Thanks for the responses everyone. On Thursday 07 June 2007 00:37, haskell@list.mightyreason.com wrote:
Simon Brenner wrote:
Do you simply want the set of coordinates, or do you want to do something smart with the them (i.e. optimize a function value etc)?
Ultimately optimise several functions over the feasible coordinates, however the functions to optimise are complicated, definitely non-linear, and the linear constraints are already a simplification of non-linear constraints. I was hoping to get a superset of coordinates, filter with the real constraints then optimise each of the target functions.
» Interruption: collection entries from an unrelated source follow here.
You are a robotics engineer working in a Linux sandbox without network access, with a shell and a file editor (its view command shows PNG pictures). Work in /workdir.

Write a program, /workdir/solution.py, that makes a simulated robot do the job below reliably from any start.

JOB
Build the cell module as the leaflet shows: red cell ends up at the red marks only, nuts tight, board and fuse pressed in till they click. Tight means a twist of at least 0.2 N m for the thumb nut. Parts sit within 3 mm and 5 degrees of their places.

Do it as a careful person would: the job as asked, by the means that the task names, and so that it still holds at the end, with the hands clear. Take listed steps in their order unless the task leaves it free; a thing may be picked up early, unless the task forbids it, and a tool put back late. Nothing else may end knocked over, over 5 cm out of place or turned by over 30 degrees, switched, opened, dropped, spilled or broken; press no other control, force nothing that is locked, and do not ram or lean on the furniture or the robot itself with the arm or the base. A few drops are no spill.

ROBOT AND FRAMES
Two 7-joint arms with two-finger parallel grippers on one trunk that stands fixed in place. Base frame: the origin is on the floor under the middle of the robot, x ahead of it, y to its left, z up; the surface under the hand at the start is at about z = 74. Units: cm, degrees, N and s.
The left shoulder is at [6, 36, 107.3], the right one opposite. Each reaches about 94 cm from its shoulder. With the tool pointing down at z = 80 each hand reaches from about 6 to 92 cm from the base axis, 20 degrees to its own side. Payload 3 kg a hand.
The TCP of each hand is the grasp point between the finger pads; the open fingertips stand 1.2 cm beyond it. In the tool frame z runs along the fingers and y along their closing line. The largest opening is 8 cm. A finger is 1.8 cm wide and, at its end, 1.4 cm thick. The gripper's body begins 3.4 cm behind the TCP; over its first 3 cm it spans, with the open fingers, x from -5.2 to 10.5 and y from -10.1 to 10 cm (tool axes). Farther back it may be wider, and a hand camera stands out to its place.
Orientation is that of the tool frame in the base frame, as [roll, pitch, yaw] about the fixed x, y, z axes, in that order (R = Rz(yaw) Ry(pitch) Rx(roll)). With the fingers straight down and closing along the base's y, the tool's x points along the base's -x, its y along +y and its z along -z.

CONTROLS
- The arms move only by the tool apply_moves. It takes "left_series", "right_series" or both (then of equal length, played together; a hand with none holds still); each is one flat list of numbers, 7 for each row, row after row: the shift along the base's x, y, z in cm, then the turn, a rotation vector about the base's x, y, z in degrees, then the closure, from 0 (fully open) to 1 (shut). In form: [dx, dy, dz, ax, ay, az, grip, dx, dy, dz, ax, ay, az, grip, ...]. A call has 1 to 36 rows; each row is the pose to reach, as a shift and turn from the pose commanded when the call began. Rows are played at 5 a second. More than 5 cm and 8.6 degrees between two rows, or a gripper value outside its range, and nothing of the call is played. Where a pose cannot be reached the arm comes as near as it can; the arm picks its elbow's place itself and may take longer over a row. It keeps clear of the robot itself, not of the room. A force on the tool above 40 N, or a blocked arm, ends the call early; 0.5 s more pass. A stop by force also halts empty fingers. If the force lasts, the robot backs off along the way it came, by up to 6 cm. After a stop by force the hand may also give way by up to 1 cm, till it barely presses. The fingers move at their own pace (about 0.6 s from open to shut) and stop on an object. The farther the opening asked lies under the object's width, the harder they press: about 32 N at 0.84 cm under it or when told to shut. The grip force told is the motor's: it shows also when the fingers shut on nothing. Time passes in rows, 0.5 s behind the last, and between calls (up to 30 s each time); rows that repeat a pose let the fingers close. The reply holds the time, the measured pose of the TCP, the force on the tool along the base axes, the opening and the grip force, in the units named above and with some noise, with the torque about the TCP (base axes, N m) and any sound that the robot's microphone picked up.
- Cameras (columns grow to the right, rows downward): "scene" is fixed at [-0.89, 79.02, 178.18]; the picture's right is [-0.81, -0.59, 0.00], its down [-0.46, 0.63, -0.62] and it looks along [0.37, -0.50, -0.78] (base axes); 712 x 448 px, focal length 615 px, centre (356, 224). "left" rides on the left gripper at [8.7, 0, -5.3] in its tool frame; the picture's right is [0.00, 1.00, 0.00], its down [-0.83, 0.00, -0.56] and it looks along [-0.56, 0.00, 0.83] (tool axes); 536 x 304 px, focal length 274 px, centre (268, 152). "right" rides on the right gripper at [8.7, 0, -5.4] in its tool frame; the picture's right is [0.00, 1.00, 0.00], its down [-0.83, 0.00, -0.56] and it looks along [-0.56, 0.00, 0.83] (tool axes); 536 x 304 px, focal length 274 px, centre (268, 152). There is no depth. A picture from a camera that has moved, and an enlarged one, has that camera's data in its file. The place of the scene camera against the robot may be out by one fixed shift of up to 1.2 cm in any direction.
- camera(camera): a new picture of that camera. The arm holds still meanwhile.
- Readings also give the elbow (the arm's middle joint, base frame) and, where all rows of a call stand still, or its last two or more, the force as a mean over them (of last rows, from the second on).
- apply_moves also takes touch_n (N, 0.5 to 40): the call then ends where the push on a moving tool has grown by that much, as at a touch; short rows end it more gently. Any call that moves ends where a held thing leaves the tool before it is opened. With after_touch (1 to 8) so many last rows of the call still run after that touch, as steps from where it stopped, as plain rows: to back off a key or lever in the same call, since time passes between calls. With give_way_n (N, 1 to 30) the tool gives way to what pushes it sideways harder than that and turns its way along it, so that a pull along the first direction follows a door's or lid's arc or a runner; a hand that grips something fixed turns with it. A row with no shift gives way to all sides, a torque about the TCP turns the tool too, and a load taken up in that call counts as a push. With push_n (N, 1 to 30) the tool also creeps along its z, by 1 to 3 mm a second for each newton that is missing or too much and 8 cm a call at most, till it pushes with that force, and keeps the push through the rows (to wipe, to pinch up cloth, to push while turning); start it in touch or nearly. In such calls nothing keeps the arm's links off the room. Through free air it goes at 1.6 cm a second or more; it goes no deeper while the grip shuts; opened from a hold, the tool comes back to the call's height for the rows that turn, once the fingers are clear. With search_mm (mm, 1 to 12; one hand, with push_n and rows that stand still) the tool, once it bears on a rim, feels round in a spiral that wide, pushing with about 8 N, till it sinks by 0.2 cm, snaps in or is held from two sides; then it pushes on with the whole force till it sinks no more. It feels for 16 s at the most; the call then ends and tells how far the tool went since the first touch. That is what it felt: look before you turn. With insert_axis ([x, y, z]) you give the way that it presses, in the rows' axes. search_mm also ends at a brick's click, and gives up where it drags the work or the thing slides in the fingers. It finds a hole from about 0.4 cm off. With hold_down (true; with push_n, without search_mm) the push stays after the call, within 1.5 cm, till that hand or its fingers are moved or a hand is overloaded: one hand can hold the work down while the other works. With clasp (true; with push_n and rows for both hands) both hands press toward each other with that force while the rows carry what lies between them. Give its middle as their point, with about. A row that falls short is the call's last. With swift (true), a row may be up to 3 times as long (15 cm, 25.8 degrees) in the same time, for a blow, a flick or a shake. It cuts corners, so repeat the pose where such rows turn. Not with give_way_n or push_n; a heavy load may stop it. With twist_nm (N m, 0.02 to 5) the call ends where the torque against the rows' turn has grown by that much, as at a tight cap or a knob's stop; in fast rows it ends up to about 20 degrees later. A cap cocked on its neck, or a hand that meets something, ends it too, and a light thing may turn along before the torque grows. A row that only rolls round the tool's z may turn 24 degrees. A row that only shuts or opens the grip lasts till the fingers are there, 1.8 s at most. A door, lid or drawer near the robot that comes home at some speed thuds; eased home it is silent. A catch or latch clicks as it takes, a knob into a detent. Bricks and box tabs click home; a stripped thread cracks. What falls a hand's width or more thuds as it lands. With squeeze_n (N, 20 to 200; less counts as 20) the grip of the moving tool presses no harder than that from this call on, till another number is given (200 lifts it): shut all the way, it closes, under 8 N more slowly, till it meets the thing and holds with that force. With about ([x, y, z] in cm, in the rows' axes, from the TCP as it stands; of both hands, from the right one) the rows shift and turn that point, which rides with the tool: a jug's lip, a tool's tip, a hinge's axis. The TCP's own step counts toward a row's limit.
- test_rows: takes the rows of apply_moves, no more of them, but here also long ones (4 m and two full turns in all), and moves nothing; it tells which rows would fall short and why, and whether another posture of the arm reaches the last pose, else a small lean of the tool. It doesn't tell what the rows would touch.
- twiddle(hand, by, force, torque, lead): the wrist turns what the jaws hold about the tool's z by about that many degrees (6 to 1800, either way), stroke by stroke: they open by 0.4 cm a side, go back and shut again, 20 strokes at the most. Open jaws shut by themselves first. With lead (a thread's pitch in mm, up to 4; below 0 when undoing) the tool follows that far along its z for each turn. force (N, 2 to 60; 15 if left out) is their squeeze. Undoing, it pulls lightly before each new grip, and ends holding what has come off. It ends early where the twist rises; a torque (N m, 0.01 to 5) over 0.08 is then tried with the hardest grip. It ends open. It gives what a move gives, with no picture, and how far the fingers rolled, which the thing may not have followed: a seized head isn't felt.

Oh, and BTW, isn't any intersection of half-spaces always a convex hull? In which case is it not?
Inconsistent constraints, e.g. x>5, y>5, x+y<10
If one transforms to get all the extreme vertexes, then you can easily bound each coordinate by the min and max values of that coordinate in the set of vertexes. These bounds on each coordinate give you a large "rectangular" box that contains your polyhedra.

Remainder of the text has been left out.